People v. Taylor
353 Ill. Dec. 569
| Ill. | 2011Background
- 2005 thefts occurred at Deerfield High School; money was kept in a bank pouch in Marsh's desk and disappeared on weekends.
- Police set up a motion-activated, wireless clock-radio camera with a DVR in Marsh's office; Annen installed and tested the system and understood how it operated.
- On December 12, 2005, the DVR captured footage identifying Taylor in Marsh's office; Taylor worked as a night custodian."
- Defendant admitted in a December 16 interview to stealing cash on December 10 and a few other occasions.
- A Deerfield police report noted a copy of the DVR footage was made onto a VHS tape and kept as evidence; the tape was later offered at trial; defense objected to a 30-second gap and to the camera’s functioning.
- The trial court allowed the VHS tape; the appellate court later reversed, requiring a stronger foundation under the silent witness theory; the Illinois Supreme Court reversed the appellate court and upheld admission of the VHS tape.
Issues
| Issue | Plaintiff's Argument | Defendant's Argument | Held |
|---|---|---|---|
| Whether the VHS tape was admissible under silent witness theory | State: foundation established; process reliable | Taylor: missing 30 seconds; chain of custody concerns; operator competency | Yes; totality supports admissibility; no abuse of discretion |
| Standard of review for admitting videotape evidence | State: abuse of discretion; trial court had broad discretion | Taylor: de novo review for admissibility | Abuse of discretion standard applies |
Key Cases Cited
- Cisarik v. Palos Community Hospital, 145 Ill. 2d 339 (1991) (videotapes admissible on same basis as photographs; trial court discre tion in admission)

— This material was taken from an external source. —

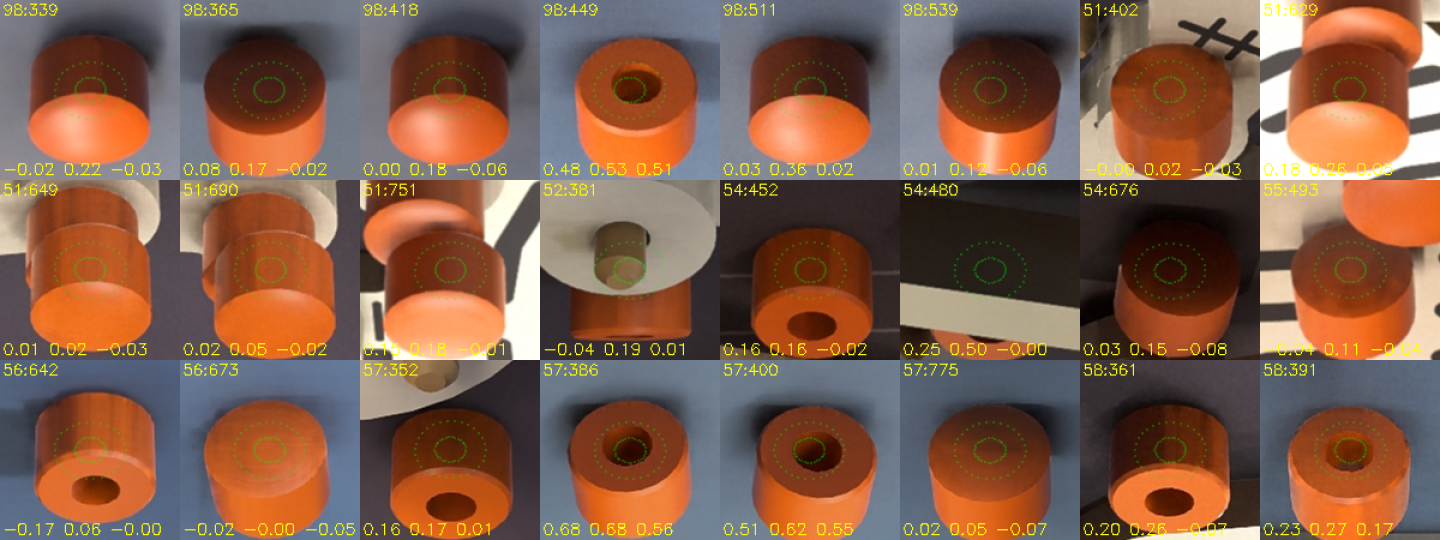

- People v. Cryns, 203 Ill. 2d 264 (2003) (videotapes may be admitted if properly authenticated; silent witness theory acknowledgment)
- People v. Williams, 188 Ill. 2d 365 (1999) (courts defer to trial court on evidentiary rulings absent erroneous rule of law)
- People v. Baez, 241 Ill. 2d 44 (2011) (admission of videotape under abuse of discretion standard; chain of custody considerations)
- People v. Illgen, 145 Ill. 2d 353 (1991) (affirming abuse of discretion review of evidentiary rulings)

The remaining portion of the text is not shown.